Learning Discrete Energy-based Models via Auxiliary-variable Local Exploration
This addresses the problem of modeling discrete structures in applications such as program language modeling and software engineering, offering a more flexible alternative to autoregressive models, though it appears incremental as it builds on existing EBM concepts with a novel training approach.
The paper tackles the challenge of learning discrete energy-based models (EBMs) for structured data by proposing ALOE, an algorithm that uses a learned sampler for local search to estimate gradients, achieving a better trade-off between flexibility and tractability. It demonstrates significant improvements in domains like software testing, with an energy model guided fuzzer matching the performance of well-engineered engines like libfuzzer.

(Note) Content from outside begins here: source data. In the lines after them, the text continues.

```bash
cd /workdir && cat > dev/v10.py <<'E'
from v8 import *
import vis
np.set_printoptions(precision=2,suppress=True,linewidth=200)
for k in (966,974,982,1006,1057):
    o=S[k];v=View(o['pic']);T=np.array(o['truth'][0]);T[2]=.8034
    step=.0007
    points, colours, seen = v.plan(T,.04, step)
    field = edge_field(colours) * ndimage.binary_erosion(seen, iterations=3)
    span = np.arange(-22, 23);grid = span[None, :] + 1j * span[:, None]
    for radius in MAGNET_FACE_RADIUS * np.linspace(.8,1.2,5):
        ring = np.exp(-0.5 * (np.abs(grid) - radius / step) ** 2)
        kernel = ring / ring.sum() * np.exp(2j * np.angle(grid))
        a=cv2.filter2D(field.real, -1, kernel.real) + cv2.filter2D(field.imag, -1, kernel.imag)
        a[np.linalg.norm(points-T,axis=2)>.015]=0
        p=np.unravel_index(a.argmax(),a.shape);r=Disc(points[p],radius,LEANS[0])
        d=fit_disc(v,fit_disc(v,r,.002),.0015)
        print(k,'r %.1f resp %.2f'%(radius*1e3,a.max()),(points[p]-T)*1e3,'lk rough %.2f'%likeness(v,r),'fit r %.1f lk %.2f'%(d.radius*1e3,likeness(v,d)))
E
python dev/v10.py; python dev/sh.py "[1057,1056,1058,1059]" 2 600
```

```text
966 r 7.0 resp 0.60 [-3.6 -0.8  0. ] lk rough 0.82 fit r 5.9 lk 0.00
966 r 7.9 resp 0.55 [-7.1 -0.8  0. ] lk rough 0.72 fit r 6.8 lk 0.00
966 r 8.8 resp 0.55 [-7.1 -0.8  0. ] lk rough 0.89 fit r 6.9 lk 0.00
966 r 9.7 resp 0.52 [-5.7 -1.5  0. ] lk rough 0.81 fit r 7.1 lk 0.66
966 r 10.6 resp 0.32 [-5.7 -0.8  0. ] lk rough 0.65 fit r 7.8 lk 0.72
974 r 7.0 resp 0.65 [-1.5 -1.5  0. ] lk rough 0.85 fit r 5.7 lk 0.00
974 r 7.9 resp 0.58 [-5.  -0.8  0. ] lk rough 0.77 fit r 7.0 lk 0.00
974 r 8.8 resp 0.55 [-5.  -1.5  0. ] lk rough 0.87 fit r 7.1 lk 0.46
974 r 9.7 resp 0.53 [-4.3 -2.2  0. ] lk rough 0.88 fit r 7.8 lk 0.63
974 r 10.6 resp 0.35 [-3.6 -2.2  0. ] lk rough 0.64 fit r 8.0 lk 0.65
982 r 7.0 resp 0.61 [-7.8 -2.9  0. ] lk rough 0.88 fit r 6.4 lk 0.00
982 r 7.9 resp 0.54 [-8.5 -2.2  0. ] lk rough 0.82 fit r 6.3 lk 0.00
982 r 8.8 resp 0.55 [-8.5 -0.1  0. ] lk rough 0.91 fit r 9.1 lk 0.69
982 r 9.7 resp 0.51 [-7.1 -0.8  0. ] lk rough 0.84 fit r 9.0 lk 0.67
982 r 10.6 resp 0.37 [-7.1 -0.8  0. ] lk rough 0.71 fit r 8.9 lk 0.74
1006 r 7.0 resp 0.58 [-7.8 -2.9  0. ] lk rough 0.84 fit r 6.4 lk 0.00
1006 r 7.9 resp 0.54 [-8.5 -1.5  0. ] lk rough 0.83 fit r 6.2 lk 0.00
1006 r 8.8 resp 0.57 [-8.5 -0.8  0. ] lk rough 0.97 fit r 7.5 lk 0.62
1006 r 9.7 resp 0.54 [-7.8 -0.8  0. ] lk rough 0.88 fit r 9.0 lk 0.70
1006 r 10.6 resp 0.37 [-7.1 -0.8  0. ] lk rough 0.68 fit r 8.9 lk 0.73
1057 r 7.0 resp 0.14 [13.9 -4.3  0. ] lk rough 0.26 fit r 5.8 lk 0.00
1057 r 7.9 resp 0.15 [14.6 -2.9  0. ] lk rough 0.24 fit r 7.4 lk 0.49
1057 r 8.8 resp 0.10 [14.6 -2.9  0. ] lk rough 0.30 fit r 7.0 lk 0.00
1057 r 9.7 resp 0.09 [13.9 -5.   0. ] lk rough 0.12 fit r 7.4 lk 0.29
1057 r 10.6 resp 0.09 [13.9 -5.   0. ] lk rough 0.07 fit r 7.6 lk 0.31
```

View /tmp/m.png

Discrete structures play an important role in applications like program language modeling and software engineering. Current approaches to predicting complex structures typically consider autoregressive models for their tractability, with some sacrifice in flexibility. Energy-based models (EBMs) on the other hand offer a more flexible and thus more powerful approach to modeling such distributions, but require partition function estimation. In this paper we propose ALOE, a new algorithm for learning conditional and unconditional EBMs for discrete structured data, where parameter gradients are estimated using a learned sampler that mimics local search. We show that the energy function and sampler can be trained efficiently via a new variational form of power iteration, achieving a better trade-off between flexibility and tractability. Experimentally, we show that learning local search leads to significant improvements in challenging application domains. Most notably, we present an energy model guided fuzzer for software testing that achieves comparable performance to well engineered fuzzing engines like libfuzzer.